Liu Minjie, Ye Ganqin, Li Ruiyang, Gao Tenghui, Zhuang Caiwei, Huang Shiyun, Wang Sheng, Hu Jinhua, Xiang Andy Peng, Jiang Mei Hua
Program of Stem Cells and Regenerative Medicine, Affiliated Guangzhou Women and Children's Hospital and Department of Anatomy, Zhongshan School of Medicine, Sun Yat-sen University, Guangzhou, China.
Center for Stem Cell Biology and Tissue Engineering, Key Laboratory for Stem Cells and Tissue Engineering, Ministry of Education, Sun Yat-sen University, Guangzhou, China.
Cell Biol Int. 2025 Jul 29. doi: 10.1002/cbin.70063.
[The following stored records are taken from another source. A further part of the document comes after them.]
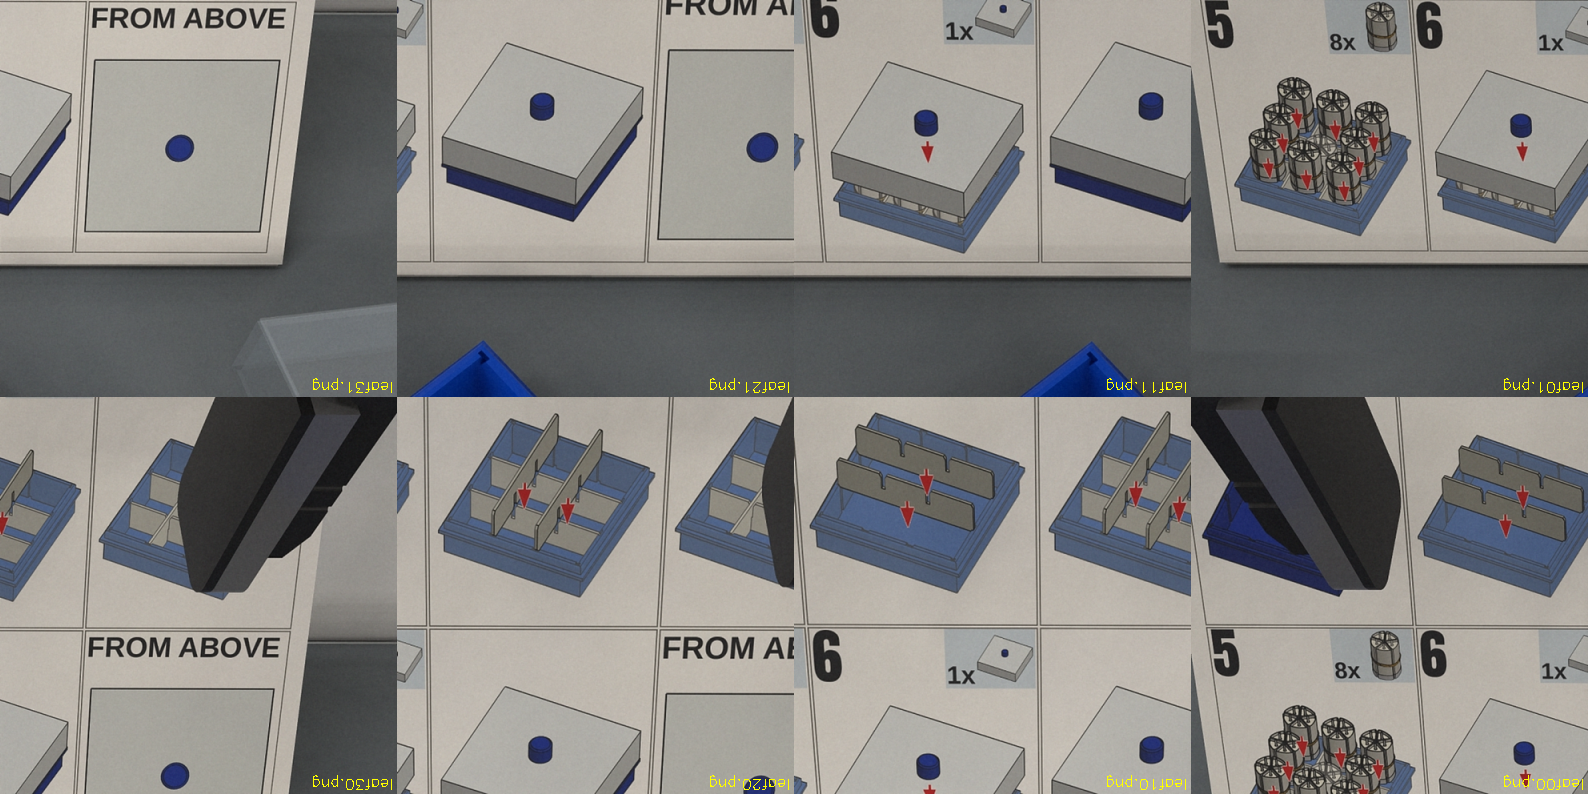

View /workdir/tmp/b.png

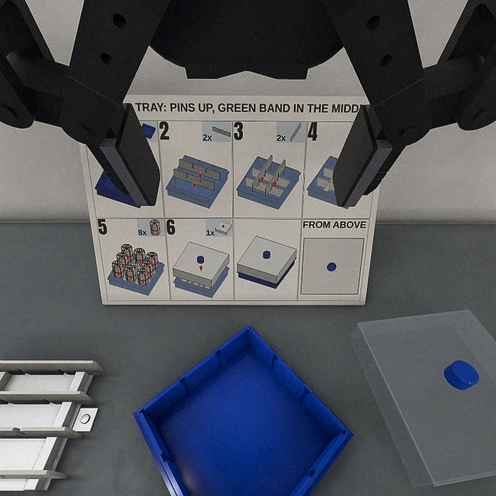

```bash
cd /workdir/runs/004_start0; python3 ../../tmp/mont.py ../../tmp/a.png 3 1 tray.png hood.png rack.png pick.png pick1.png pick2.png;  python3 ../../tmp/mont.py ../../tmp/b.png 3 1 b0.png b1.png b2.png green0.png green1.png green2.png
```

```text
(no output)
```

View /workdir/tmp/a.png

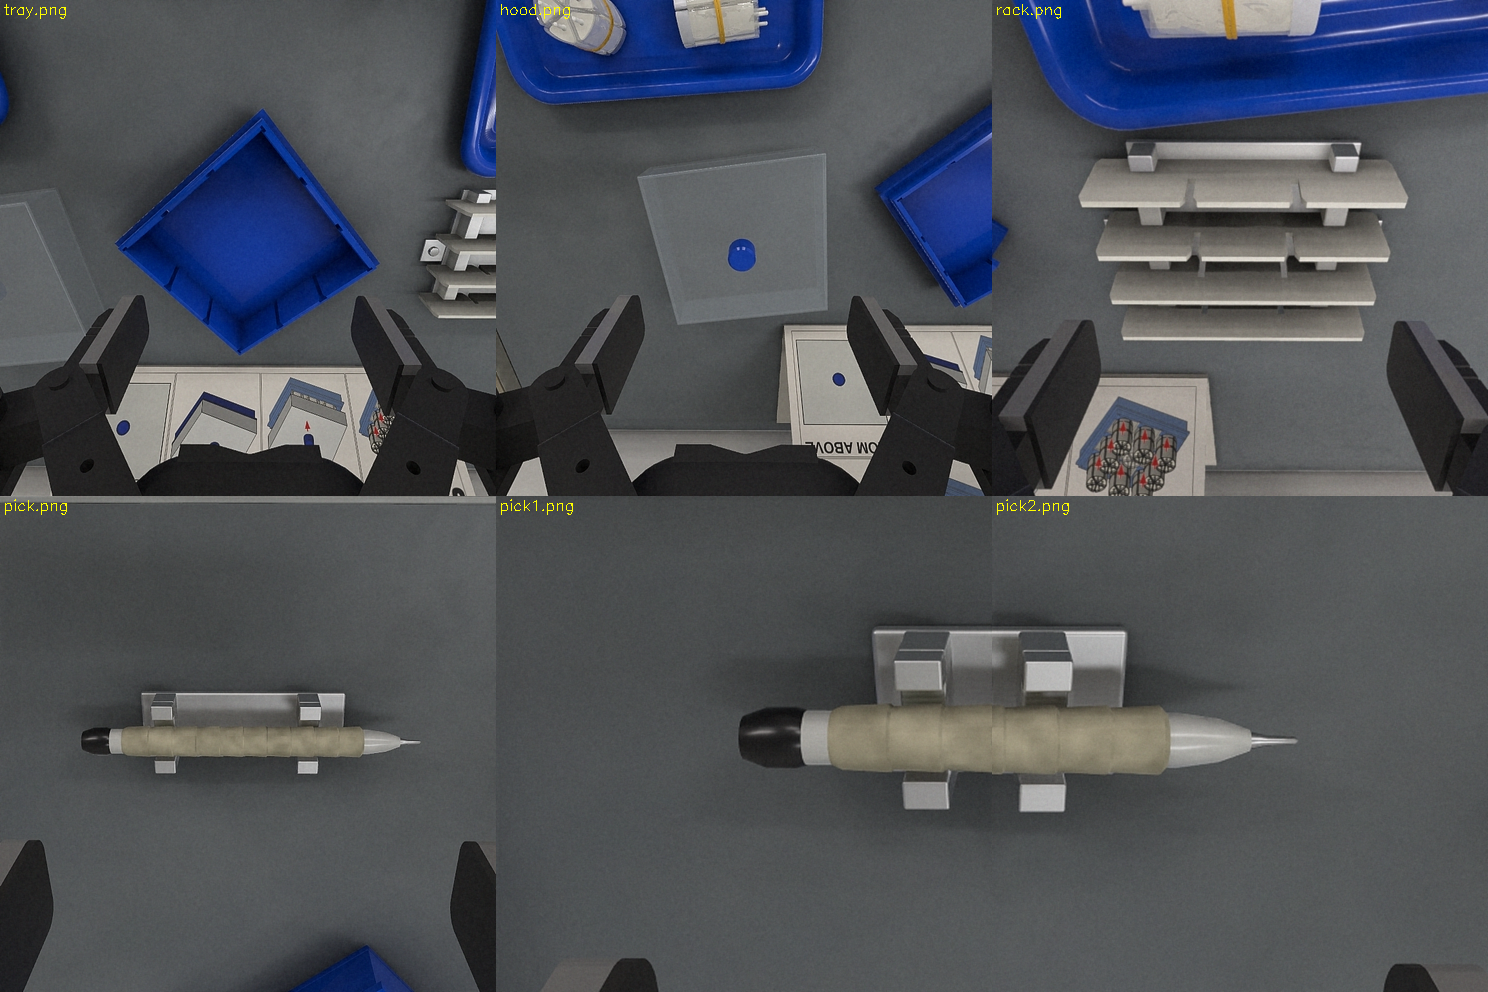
Fibroblasts are pivotal cellular components in cutaneous wound healing and are regarded as promising therapeutic candidates. However, their functional heterogeneity within tissue microenvironments significantly limits their clinical application. In contrast, whether fibroblast-derived extracellular vesicles (EVs) can overcome fibroblast heterogeneity while retaining the bioactivity and regenerative potential of homeostatic fibroblasts remains unclear. In this study, we systematically analyzed and compared the therapeutic potential and functional advantages of human dermal fibroblast-derived EVs (hDF-EVs) in promoting cutaneous wound healing. Our findings highlight the translational potential of fibroblast-derived EVs as a novel strategy to improve clinical outcomes for skin injuries. hDF-EVs were internalized by fibroblasts and keratinocytes at the wound margins, thereby attenuating early inflammatory responses and accelerating tissue repair following dermal excisional injuries. hDF-EVs significantly enhanced the proliferation and migration of both fibroblasts and keratinocytes in a coculture system. Transcriptomic analysis revealed that hDF-EVs upregulated genes involved in cell proliferation and cytokine regulation. Integrated miRNA profiling revealed a subset of hDF-EVs-enriched miRNAs that mechanistically orchestrate fibroblast activation through coordinated MAPK, Wnt, and Ras signaling axis engagement, consequently reprogramming inflammatory mediator secretion dynamics in wound microenvironments. Furthermore, cytokine array analysis demonstrated that hDF-EVs enhanced the expression of various cytokines, including Amphiregulin, GCSF, IL-7, and IL-2, while activating Ras, Rap1, PI3K-Akt, and MAPK signaling pathways during the early stage of wound healing. Collectively, hDF-EVs promote wound healing by modulating early growth factor dynamics and enhancing fibroblast-keratinocyte crosstalk, presenting a novel cell-free strategy for skin regeneration.
成纤维细胞是皮肤伤口愈合过程中的关键细胞成分,被视为有前景的治疗候选者。然而,它们在组织微环境中的功能异质性显著限制了其临床应用。相比之下,成纤维细胞衍生的细胞外囊泡(EVs)能否克服成纤维细胞的异质性,同时保留稳态成纤维细胞的生物活性和再生潜力仍不清楚。在本研究中,我们系统地分析和比较了人真皮成纤维细胞衍生的EVs(hDF-EVs)在促进皮肤伤口愈合方面的治疗潜力和功能优势。我们的研究结果突出了成纤维细胞衍生的EVs作为一种改善皮肤损伤临床结果的新策略的转化潜力。hDF-EVs被伤口边缘的成纤维细胞和角质形成细胞内化,从而减轻早期炎症反应并加速皮肤切除损伤后的组织修复。在共培养系统中,hDF-EVs显著增强了成纤维细胞和角质形成细胞的增殖与迁移。转录组分析显示,hDF-EVs上调了参与细胞增殖和细胞因子调节的基因。综合miRNA谱分析揭示了一组hDF-EVs富集的miRNA,它们通过协调的MAPK、Wnt和Ras信号轴参与机制性地协调成纤维细胞活化,从而重新编程伤口微环境中炎症介质的分泌动态。此外,细胞因子阵列分析表明,hDF-EVs在伤口愈合早期增强了包括双调蛋白、粒细胞集落刺激因子、白细胞介素-7和白细胞介素-2在内的多种细胞因子的表达,同时激活了Ras、Rap1、PI3K-Akt和MAPK信号通路。总体而言,hDF-EVs通过调节早期生长因子动态和增强成纤维细胞-角质形成细胞相互作用来促进伤口愈合,为皮肤再生提供了一种新的无细胞策略。